Sunday, July 01, 2012

"Cricket with the crusts still on"

Cricket: a sober, civilised sporting pursuit played by gentlemen on sunny summer afternoons on impeccably groomed village pitches within sight of church spires, while snooty blazered chaps wearing straw boaters show their appreciation for the satisfying thwack of leather on willow with a smattering of polite applause in between plucking perfectly triangular cucumber sandwiches from wicker hampers.

All a myth, or at least exclusively southern (an adjective loaded with pejorative meaning), according to Harry Pearson, who in Slipless In Settle sets off in search of the real authentic spirit of the sport in the northen leagues. What he finds is cricket red in tooth and claw - or, as he puts it, "cricket with the crusts still on" - featuring a colourful cast of gritty, occasionally intimidating characters who work hard and play harder, and grounds in grim towns where visiting teams and umpires are almost guaranteed a barracking by a puce-faced loon clutching a can of lager.

Over the course of the book Pearson draws a sharp distinction between the game in the north and south. In the north it's a tough non-fairweather game for tough men, watched by hardy, witty, stoical crowds who value grit, aggression, dogged determination and will to win above grace, artistry and strokeplay (Geoffrey Boycott above David Gower, essentially).

Pearson's style will be familiar to any readers of The Far Corner, his superb tome about a season in the life of north-east football. The chapters nominally focus on particular fixtures, but are prefaced with descriptions of his journey to the grounds and their environs, and stuffed with potted histories of the teams involved and their star performers' most impressive feats. Pearson spends much of his time caricaturing his fellow spectators with reference to acutely drawn stereotypes, critically assessing of the quality of the various food and drink on offer (surely his waistline must have expanded, such is the quantity of teacakes, pies and pastries he seems to have consumed), and relaying anecdotes from his own cricketing experience. Wicketkeeper Demon Bob, for instance, "had guts that hissed and gurgled like a Gaggia coffee machine": "He was given to such savage and unholy eruptions that at one point a visiting umpire threatened to call a priest and have him exorcised." The actual live action he's paid to see is almost incidental, and indeed in several cases the games are called off without a ball being bowled.

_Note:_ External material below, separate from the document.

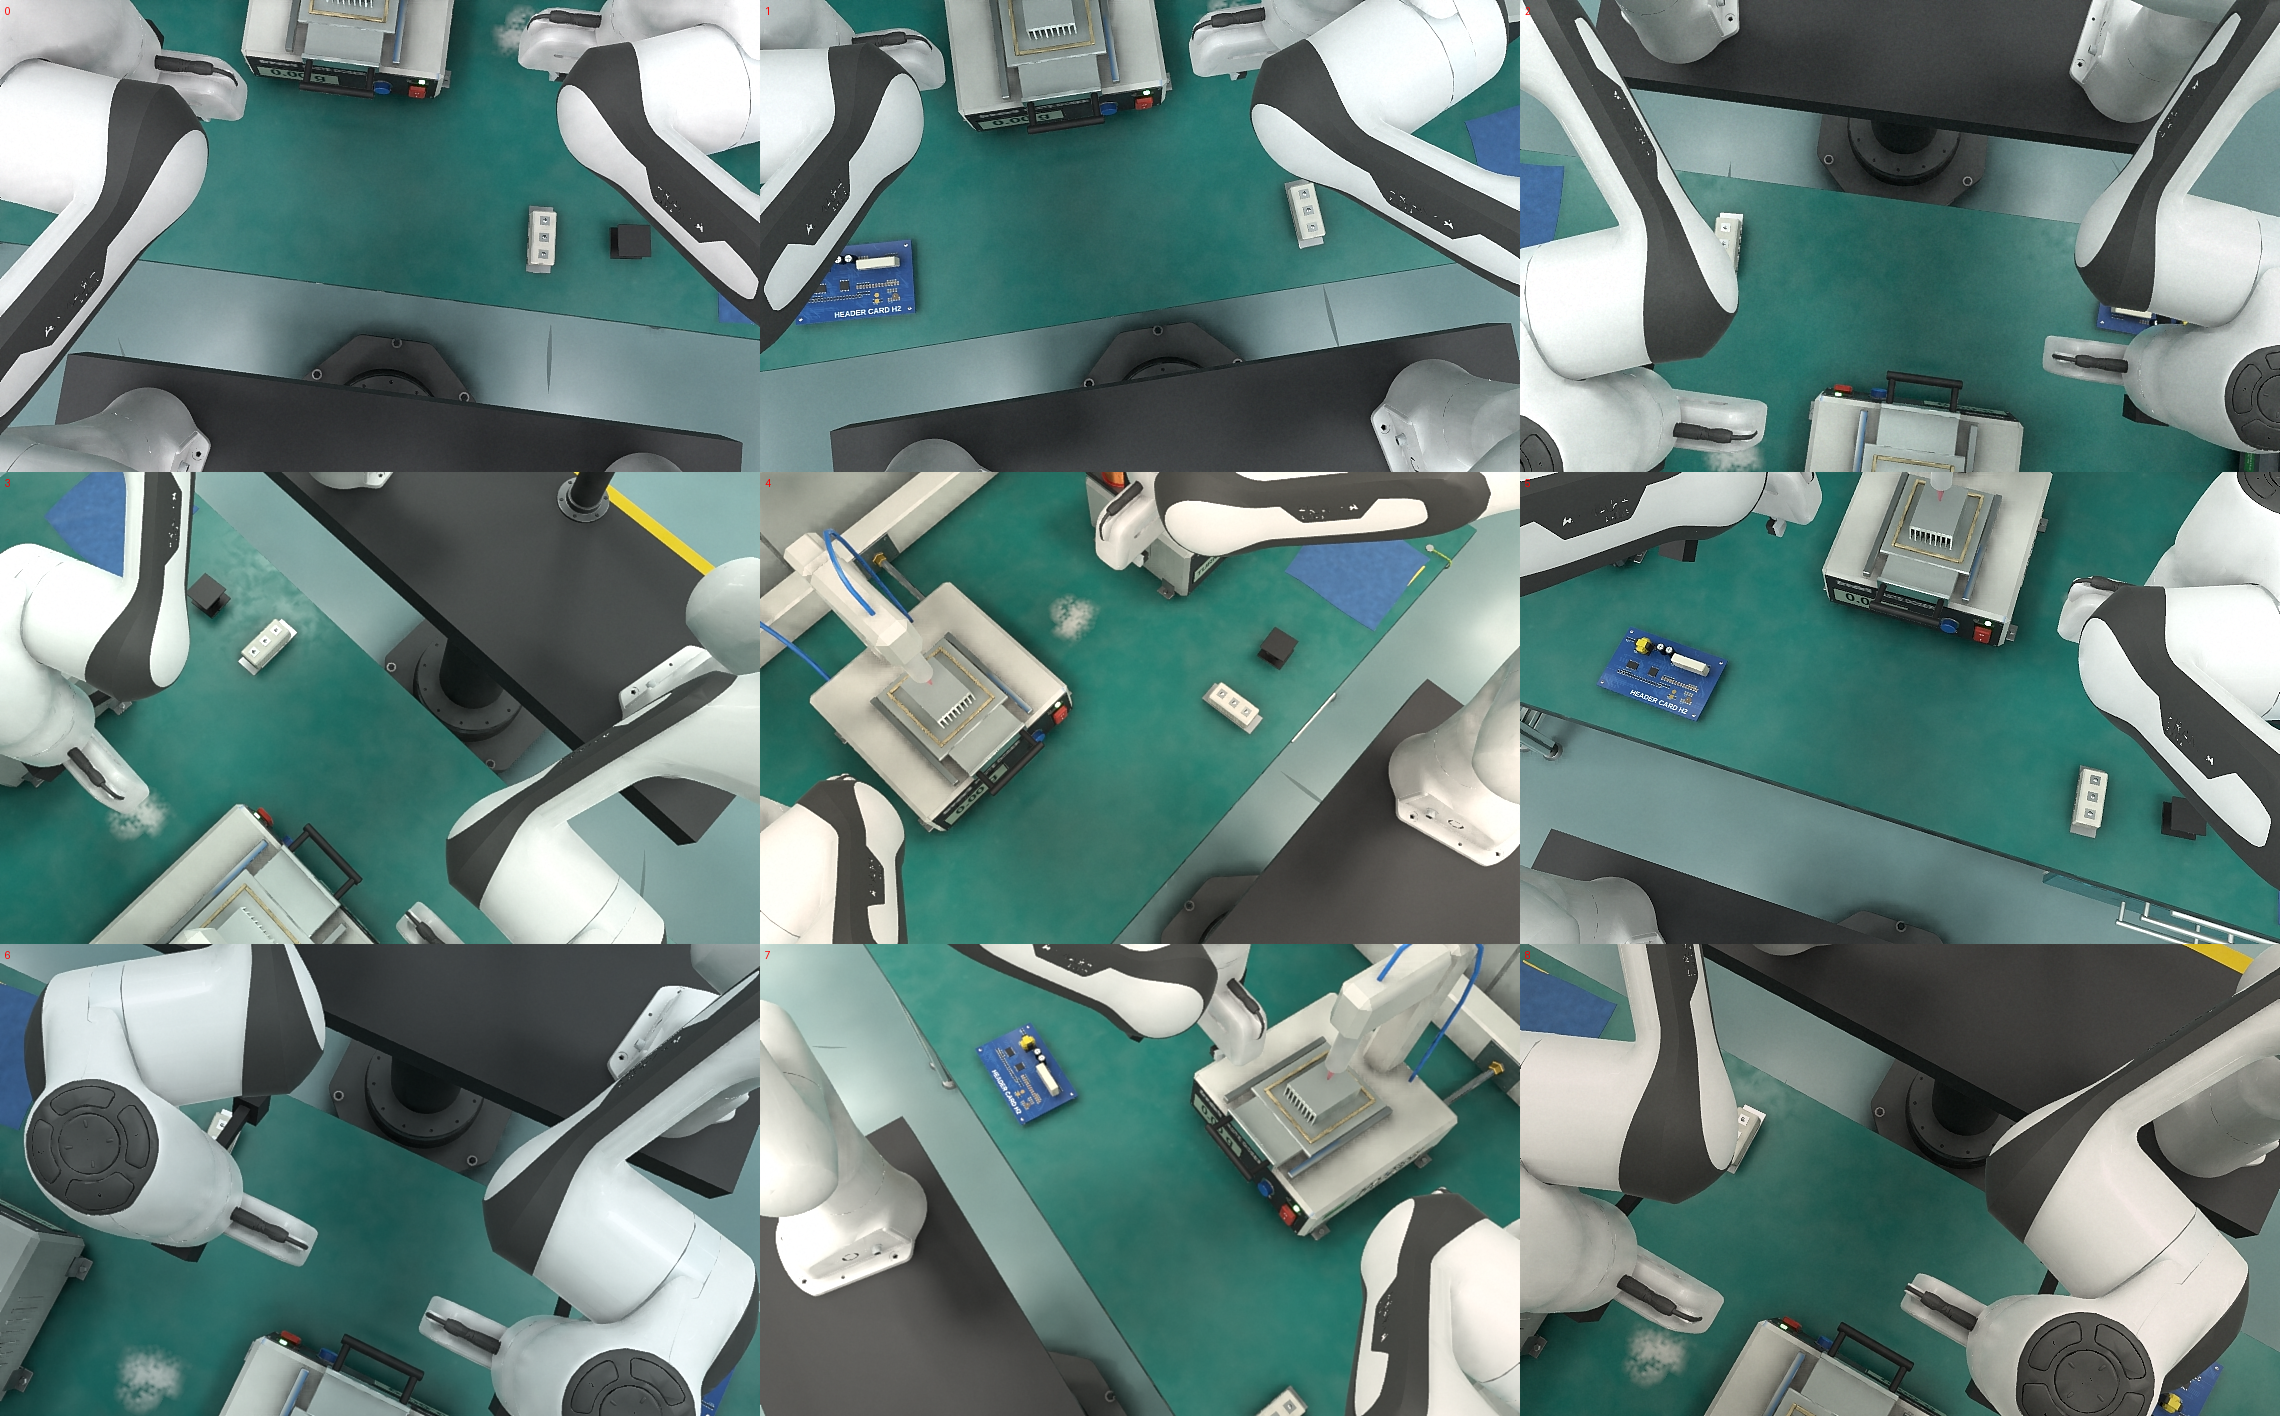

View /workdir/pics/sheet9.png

Pearson certainly isn't a line-and-length sort of author, then; on the contrary, he delivers a bewildering array of googlies, full tosses, bouncers and flippers with only the odd wide or no ball, and his knack for a memorable simile is much in evidence: mentioning the time he saw camcorder footage of his own bowling action, Pearson describes himself as looking "like a squid fired from a catapult".

With its often arcane and daft rules, eccentric players and supporters, and bizarrely misplaced faith in British summertime weather, cricket is ripe for a book in this vein: comical and gently mocking if nevertheless warmly affectionate. Buried beneath the jovial ramblings, though, there's a serious work of social history waiting to get out: a portrayal of the "coloured gentlemen" from the West Indies and Sri Lanka whom cricket brought to England and who integrated themselves (and were welcomed) into northern working communities in the pre- and post-war period. That it doesn't get out suggests that Pearson doesn't feel he's quite up to the job, and he's probably right - but that's not to say someone else couldn't take the subject matter and expand on it to good effect.

Given that Slipless In Settle is presented as something of an investigation or survey, it's a little disappointing that the findings are scant and shoehorned somewhat awkwardly at the end of the final chapter. Would a separate and more fully realised conclusion not have made more sense? Perhaps Pearson consciously avoided this - reading the book, you get the feeling that quality in the northern leagues has declined, with crowds dwindling in parallel. Acknowledging those facts would have resulted in an elegiac tone out of keeping with the book as a whole - so perhaps it's best left acknowledged only implicitly.